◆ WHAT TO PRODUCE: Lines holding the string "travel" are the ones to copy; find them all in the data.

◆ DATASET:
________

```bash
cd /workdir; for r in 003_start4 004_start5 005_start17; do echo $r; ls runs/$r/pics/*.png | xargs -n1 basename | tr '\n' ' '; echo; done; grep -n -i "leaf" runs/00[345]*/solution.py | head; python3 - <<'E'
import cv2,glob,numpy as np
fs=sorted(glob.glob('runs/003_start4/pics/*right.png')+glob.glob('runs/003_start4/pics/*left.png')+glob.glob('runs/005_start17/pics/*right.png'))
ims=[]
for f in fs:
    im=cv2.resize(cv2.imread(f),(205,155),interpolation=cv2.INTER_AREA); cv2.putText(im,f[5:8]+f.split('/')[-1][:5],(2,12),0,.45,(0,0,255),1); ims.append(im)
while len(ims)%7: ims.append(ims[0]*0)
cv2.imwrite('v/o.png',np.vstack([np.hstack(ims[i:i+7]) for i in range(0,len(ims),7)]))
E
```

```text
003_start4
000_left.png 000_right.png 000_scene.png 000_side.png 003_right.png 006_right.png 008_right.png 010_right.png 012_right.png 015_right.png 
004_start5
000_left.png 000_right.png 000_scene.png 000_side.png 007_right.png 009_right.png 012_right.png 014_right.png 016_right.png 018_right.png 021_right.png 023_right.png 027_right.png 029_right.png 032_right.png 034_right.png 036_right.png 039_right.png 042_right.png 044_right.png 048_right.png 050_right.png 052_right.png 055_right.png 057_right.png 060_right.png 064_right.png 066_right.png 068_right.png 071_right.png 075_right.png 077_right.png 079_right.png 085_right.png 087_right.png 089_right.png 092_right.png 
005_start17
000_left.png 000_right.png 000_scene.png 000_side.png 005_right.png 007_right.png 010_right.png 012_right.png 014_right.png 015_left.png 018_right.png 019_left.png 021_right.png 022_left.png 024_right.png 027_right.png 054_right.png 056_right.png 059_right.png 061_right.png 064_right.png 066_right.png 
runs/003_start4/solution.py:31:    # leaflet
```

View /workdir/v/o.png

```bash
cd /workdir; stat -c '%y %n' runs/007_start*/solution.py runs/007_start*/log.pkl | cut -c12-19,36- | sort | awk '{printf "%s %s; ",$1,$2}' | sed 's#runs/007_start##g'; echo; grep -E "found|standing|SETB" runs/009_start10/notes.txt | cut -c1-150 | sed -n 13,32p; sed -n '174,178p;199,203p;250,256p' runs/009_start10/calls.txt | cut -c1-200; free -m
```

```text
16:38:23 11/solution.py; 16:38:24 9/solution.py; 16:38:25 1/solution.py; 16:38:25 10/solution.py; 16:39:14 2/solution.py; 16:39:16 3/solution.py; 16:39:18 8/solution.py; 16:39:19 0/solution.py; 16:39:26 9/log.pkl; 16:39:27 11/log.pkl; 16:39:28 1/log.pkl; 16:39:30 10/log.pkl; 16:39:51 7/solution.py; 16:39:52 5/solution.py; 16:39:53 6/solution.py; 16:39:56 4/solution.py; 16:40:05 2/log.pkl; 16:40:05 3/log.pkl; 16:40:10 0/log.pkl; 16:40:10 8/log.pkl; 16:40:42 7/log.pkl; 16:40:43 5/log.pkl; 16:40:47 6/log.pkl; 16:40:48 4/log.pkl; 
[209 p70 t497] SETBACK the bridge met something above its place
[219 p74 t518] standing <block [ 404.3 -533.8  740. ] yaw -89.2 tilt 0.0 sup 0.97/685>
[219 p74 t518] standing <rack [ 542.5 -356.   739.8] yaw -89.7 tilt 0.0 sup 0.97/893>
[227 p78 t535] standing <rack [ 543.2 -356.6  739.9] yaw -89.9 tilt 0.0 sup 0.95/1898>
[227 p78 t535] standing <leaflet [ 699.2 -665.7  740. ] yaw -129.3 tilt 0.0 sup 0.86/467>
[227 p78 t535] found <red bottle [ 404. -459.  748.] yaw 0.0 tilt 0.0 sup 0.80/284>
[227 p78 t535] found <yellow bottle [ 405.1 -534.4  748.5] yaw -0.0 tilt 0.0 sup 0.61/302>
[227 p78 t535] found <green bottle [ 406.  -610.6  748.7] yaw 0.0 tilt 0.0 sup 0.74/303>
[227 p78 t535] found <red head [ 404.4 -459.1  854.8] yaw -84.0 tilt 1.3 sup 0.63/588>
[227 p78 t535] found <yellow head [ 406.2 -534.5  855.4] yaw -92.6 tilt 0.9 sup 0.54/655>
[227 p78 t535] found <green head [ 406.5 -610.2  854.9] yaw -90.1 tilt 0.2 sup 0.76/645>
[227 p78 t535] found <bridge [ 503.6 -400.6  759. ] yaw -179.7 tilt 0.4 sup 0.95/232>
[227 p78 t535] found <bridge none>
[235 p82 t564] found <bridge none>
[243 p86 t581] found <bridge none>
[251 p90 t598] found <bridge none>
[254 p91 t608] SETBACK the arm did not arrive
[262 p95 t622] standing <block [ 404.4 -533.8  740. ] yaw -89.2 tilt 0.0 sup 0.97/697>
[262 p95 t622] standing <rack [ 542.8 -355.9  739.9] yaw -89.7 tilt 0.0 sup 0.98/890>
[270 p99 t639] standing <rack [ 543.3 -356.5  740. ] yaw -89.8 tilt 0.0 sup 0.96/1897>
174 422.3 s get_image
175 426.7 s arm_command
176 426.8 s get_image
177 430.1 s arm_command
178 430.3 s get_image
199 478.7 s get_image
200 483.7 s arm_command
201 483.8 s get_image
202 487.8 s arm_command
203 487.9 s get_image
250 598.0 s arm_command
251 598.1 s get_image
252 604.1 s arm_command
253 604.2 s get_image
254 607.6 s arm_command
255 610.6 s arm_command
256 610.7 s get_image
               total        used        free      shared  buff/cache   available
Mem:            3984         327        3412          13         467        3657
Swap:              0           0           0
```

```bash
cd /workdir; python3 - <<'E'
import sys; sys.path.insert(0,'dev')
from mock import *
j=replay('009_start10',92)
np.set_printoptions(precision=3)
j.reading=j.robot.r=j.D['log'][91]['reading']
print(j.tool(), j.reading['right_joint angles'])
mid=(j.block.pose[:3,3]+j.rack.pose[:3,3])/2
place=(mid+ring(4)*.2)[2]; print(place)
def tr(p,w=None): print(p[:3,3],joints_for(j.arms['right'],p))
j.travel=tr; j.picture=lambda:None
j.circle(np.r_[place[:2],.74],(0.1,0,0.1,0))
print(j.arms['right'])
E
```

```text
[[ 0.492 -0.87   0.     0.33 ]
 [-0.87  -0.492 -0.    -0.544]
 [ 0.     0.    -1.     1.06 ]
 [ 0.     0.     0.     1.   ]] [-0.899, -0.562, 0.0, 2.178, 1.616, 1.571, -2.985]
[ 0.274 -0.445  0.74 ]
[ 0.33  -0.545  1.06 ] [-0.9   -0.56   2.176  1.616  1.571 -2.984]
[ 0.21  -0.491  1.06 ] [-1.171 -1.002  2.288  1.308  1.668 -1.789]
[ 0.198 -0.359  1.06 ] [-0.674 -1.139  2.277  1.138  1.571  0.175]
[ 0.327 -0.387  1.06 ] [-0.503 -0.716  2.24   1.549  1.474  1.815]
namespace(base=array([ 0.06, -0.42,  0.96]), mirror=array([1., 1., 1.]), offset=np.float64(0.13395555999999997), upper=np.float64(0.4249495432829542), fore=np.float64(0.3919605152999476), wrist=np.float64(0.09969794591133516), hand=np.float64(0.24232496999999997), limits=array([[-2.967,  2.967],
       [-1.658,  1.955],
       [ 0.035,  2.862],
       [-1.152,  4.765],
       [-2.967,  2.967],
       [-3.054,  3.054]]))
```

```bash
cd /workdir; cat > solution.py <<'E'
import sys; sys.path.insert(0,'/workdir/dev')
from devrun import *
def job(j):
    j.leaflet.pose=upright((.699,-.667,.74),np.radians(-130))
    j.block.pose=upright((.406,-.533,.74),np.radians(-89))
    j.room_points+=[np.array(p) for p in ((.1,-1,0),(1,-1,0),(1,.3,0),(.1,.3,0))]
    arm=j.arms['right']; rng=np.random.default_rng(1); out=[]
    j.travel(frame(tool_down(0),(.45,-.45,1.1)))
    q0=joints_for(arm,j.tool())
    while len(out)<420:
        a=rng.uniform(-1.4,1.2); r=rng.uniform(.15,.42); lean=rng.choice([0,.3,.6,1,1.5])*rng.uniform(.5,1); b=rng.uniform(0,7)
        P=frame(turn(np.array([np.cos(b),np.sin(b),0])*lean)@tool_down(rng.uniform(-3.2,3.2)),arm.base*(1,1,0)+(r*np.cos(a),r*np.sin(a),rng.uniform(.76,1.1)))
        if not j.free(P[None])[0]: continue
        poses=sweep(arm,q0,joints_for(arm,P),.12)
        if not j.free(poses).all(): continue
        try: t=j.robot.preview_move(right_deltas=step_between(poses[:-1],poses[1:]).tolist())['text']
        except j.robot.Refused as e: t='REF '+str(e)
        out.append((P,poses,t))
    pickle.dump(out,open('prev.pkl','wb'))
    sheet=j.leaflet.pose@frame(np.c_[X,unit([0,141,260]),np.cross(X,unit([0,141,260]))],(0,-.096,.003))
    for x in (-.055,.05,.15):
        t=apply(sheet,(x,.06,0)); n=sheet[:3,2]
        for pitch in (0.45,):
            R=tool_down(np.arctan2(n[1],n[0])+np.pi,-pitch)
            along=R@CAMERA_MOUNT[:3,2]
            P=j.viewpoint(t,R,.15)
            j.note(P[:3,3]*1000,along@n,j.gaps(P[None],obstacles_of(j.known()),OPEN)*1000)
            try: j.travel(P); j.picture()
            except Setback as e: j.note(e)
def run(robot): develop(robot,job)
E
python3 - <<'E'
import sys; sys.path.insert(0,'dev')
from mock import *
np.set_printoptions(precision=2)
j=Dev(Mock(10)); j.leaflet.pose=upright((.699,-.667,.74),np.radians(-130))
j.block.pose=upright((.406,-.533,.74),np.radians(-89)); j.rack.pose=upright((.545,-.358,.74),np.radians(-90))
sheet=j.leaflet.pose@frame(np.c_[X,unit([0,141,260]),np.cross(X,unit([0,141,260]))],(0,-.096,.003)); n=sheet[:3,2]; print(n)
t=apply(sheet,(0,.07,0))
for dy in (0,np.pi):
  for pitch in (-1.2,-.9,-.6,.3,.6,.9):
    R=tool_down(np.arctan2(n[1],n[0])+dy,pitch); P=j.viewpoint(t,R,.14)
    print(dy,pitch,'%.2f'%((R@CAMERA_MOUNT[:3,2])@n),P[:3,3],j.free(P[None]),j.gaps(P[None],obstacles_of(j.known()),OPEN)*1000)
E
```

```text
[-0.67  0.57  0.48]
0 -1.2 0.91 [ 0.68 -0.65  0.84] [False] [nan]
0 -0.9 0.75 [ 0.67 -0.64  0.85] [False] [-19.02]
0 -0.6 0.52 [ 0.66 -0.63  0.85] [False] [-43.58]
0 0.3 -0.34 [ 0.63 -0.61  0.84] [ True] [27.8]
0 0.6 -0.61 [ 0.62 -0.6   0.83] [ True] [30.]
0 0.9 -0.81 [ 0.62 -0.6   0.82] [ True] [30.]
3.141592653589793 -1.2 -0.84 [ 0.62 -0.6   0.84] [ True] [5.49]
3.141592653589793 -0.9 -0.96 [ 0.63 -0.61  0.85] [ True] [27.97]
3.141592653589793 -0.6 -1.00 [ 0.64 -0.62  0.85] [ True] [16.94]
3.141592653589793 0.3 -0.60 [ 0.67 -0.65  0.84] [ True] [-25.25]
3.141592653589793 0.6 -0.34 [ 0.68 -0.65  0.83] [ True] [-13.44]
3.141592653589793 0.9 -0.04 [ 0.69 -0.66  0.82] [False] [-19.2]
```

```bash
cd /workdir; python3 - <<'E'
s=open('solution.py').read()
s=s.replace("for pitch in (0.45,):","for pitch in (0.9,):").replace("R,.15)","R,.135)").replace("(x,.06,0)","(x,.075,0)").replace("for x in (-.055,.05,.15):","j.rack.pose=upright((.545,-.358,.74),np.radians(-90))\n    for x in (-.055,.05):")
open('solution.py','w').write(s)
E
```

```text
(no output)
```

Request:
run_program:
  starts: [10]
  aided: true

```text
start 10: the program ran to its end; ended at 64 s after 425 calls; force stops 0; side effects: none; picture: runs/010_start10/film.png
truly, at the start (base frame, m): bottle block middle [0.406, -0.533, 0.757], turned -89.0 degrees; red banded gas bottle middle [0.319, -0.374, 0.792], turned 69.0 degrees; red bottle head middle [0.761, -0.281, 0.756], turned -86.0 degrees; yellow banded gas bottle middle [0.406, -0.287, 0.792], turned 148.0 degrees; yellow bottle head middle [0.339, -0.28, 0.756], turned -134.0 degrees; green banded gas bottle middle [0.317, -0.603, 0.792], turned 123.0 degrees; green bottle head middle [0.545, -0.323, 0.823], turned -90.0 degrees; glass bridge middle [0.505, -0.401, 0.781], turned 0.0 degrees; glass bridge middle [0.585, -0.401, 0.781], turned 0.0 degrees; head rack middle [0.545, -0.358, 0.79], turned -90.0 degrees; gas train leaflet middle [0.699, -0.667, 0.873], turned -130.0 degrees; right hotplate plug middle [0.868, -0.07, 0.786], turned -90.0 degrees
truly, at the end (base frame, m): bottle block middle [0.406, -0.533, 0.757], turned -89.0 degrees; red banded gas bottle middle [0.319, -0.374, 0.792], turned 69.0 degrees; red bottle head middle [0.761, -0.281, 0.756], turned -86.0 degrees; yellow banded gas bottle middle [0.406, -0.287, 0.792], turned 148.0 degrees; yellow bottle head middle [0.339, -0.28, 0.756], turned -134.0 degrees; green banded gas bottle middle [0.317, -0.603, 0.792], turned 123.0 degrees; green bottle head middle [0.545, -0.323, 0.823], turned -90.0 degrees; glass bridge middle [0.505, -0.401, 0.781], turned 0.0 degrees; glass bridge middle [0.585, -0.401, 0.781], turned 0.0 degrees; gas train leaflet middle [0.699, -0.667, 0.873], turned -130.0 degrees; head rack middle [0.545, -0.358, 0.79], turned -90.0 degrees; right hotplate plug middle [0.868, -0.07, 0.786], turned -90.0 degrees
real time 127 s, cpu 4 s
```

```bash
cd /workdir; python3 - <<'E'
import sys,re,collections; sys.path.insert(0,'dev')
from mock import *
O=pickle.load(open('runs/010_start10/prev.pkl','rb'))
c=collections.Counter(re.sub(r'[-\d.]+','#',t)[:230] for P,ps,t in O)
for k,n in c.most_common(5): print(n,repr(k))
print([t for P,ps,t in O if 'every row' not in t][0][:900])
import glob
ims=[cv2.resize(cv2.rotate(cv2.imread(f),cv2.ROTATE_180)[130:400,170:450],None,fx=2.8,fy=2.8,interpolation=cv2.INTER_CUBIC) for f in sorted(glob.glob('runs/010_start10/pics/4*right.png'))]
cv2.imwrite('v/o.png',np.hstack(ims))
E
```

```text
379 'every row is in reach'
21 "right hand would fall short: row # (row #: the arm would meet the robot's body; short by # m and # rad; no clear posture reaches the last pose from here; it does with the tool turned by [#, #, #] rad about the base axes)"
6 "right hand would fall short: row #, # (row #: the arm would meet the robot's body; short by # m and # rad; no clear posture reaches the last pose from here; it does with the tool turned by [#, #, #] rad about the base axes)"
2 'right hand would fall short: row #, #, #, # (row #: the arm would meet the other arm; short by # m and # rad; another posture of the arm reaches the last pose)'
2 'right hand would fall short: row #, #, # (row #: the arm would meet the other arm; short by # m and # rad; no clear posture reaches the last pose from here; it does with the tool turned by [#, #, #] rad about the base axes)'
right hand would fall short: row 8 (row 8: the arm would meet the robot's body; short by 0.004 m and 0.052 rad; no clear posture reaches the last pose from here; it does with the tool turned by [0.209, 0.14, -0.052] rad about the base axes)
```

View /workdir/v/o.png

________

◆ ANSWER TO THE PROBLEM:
j.travel=tr; j.picture=lambda:None
    j.travel(frame(tool_down(0),(.45,-.45,1.1)))
            try: j.travel(P); j.picture()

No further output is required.